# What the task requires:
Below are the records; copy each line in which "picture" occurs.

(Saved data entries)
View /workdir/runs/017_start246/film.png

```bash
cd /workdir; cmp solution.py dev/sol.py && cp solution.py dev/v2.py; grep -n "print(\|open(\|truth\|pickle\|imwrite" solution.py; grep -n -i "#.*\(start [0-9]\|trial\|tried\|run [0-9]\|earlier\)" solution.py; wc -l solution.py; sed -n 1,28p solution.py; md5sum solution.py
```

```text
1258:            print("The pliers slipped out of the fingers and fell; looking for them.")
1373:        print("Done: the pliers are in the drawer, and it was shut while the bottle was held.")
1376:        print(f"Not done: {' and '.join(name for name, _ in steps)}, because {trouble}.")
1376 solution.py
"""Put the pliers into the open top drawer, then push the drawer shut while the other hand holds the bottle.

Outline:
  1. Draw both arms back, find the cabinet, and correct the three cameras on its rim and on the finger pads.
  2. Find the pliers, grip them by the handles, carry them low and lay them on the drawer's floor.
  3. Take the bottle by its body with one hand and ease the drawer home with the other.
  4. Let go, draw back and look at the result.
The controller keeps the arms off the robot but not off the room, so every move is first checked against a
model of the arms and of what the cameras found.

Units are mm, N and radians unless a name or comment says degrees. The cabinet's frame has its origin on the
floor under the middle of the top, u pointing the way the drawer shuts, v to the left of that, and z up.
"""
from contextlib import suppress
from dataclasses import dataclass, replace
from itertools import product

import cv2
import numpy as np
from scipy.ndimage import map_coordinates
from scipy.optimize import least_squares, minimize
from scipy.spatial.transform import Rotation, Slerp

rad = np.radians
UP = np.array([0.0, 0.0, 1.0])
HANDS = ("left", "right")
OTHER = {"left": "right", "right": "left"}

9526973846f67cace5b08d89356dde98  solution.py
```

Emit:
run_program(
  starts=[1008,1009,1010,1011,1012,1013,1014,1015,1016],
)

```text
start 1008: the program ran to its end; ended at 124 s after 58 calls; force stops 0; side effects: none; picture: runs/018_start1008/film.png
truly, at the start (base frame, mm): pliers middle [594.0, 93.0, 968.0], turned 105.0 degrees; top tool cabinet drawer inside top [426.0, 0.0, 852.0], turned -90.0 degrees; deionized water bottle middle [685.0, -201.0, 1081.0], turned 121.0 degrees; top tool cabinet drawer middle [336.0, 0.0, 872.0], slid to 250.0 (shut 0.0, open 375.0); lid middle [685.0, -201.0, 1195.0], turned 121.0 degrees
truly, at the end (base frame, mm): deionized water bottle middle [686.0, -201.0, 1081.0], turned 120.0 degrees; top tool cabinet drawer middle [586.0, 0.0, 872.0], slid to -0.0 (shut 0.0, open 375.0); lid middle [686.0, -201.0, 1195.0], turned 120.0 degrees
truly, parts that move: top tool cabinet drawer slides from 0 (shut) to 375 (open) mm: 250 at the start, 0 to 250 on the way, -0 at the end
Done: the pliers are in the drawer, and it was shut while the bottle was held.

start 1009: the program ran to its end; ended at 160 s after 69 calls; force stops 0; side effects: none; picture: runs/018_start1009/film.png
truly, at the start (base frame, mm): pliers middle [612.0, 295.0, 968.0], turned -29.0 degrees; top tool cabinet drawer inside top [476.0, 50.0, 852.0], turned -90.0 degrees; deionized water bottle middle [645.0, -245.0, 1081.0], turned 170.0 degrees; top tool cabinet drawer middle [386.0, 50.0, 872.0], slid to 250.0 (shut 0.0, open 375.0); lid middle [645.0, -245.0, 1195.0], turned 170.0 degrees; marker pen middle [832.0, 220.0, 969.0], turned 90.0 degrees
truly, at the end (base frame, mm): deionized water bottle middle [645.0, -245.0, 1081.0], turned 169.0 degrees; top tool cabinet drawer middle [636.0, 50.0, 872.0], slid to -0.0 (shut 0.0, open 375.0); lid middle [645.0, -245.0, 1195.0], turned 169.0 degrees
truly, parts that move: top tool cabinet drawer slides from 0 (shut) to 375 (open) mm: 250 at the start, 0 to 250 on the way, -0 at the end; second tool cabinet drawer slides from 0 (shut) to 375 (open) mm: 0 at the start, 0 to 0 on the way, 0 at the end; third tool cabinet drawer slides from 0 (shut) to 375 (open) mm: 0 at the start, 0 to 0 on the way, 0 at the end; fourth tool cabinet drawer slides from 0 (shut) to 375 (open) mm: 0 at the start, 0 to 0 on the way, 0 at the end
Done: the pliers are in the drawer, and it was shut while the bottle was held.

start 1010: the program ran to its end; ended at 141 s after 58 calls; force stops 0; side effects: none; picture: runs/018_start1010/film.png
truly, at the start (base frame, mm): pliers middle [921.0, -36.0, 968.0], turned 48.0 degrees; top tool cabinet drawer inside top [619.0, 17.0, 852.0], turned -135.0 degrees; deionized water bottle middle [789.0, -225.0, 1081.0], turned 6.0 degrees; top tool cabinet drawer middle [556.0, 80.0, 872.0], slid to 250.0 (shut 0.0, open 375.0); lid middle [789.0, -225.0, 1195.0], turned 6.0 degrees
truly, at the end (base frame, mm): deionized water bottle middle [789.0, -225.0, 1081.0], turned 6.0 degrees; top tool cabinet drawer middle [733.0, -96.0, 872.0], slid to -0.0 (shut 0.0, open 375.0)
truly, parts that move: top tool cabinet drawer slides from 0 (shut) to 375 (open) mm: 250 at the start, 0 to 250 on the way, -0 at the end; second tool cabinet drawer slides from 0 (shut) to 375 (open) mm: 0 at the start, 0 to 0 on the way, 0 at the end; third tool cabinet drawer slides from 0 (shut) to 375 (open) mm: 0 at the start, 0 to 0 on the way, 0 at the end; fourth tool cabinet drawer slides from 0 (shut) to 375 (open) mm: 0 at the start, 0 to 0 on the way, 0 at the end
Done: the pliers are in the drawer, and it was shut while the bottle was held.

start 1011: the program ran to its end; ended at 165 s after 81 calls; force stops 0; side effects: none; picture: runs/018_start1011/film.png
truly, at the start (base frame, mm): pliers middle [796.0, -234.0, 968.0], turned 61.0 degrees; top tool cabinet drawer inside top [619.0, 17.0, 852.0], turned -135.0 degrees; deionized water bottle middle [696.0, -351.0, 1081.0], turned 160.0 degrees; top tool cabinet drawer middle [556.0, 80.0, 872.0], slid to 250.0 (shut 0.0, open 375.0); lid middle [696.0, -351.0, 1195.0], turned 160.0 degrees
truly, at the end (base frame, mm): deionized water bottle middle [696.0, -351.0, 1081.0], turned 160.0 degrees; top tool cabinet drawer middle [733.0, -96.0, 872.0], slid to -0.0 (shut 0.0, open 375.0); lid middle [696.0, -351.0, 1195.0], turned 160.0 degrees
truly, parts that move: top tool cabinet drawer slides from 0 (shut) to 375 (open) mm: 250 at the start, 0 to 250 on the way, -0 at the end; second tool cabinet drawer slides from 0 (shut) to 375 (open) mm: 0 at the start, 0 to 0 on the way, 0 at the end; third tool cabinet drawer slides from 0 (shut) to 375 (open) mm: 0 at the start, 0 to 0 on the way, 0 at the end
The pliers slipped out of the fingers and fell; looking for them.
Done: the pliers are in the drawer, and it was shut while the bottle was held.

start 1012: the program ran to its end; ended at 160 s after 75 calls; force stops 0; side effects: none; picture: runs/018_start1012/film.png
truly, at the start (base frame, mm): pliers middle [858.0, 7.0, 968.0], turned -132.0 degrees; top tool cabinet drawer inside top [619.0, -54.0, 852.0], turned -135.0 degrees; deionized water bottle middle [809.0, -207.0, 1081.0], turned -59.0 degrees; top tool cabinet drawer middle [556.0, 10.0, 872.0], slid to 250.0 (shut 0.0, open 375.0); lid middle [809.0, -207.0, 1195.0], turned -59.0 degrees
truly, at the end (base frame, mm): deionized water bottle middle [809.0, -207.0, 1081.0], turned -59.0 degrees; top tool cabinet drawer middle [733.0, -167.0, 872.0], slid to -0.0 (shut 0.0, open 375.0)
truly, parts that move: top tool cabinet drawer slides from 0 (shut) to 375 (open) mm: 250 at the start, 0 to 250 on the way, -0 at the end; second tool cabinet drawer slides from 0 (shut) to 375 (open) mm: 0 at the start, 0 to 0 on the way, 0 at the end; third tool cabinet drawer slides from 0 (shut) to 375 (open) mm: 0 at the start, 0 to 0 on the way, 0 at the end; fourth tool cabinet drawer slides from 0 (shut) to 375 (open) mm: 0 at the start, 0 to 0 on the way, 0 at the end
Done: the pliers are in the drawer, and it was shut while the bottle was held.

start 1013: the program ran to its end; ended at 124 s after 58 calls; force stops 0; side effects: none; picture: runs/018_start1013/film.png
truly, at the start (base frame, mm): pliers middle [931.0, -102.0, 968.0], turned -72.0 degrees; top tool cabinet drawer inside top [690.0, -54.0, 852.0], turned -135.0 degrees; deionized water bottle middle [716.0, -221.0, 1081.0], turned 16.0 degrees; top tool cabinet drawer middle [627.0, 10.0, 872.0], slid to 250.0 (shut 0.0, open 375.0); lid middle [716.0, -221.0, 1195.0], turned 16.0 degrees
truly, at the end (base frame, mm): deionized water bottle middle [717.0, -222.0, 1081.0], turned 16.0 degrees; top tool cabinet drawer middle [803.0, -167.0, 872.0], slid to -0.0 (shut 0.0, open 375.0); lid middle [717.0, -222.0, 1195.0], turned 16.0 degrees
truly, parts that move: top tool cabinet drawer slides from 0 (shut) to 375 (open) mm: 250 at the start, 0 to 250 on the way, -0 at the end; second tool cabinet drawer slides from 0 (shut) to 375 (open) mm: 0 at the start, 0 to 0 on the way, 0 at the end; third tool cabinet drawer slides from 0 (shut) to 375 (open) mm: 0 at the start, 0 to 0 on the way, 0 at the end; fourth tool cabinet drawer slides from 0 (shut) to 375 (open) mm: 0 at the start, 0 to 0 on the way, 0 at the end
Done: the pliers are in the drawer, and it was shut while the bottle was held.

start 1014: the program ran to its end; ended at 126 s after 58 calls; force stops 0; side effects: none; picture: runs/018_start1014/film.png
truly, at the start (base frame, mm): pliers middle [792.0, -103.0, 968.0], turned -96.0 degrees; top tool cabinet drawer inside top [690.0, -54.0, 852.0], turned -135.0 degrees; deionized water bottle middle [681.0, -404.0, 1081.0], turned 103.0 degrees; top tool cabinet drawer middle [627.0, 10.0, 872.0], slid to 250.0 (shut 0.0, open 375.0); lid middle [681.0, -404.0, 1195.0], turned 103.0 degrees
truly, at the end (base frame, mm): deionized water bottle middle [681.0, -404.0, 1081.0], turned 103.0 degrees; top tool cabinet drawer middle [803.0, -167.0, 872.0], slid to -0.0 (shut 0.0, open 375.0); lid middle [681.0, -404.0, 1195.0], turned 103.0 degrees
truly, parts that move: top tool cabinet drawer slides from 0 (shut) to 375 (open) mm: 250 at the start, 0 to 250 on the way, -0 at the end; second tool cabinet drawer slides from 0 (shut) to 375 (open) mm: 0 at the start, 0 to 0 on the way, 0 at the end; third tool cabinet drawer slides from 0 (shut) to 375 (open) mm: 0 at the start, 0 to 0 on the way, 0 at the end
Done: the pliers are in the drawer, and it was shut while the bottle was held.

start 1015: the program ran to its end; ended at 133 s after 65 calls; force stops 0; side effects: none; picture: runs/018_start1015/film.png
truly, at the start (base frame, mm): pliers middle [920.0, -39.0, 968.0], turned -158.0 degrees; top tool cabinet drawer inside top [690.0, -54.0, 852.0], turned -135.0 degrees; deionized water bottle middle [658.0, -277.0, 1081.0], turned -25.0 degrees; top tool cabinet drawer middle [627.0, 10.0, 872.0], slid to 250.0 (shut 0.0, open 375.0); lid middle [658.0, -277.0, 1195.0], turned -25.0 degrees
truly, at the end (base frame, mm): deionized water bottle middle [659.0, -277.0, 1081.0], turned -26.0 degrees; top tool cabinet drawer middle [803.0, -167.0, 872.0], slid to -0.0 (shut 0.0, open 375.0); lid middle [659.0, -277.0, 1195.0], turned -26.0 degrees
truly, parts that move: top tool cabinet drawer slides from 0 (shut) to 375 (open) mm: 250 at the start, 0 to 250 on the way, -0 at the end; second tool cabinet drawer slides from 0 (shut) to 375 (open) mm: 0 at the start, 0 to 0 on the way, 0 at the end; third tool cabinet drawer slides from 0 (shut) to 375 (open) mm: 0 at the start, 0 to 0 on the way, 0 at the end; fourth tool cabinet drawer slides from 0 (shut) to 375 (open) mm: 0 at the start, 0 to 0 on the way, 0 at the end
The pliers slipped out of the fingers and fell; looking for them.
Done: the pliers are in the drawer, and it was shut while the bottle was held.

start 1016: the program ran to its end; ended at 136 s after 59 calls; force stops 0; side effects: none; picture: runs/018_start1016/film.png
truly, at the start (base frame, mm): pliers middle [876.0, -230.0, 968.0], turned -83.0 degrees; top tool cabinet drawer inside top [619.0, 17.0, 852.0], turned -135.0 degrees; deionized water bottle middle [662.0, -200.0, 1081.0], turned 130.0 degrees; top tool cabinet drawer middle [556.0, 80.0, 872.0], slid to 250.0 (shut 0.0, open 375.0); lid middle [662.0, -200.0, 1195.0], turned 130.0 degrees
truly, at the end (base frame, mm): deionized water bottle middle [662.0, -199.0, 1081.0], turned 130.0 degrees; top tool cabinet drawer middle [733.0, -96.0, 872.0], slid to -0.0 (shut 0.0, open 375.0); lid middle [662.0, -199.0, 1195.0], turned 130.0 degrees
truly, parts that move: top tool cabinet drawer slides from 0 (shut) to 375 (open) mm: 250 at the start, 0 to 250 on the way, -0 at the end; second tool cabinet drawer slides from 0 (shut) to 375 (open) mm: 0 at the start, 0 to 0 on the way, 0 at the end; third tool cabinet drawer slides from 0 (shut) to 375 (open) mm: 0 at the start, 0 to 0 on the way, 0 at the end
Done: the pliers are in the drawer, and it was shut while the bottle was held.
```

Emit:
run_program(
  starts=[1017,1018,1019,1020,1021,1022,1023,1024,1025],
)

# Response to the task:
start 1008: the program ran to its end; ended at 124 s after 58 calls; force stops 0; side effects: none; picture: runs/018_start1008/film.png
start 1009: the program ran to its end; ended at 160 s after 69 calls; force stops 0; side effects: none; picture: runs/018_start1009/film.png
start 1010: the program ran to its end; ended at 141 s after 58 calls; force stops 0; side effects: none; picture: runs/018_start1010/film.png
start 1011: the program ran to its end; ended at 165 s after 81 calls; force stops 0; side effects: none; picture: runs/018_start1011/film.png
start 1012: the program ran to its end; ended at 160 s after 75 calls; force stops 0; side effects: none; picture: runs/018_start1012/film.png
start 1013: the program ran to its end; ended at 124 s after 58 calls; force stops 0; side effects: none; picture: runs/018_start1013/film.png
start 1014: the program ran to its end; ended at 126 s after 58 calls; force stops 0; side effects: none; picture: runs/018_start1014/film.png
start 1015: the program ran to its end; ended at 133 s after 65 calls; force stops 0; side effects: none; picture: runs/018_start1015/film.png
start 1016: the program ran to its end; ended at 136 s after 59 calls; force stops 0; side effects: none; picture: runs/018_start1016/film.png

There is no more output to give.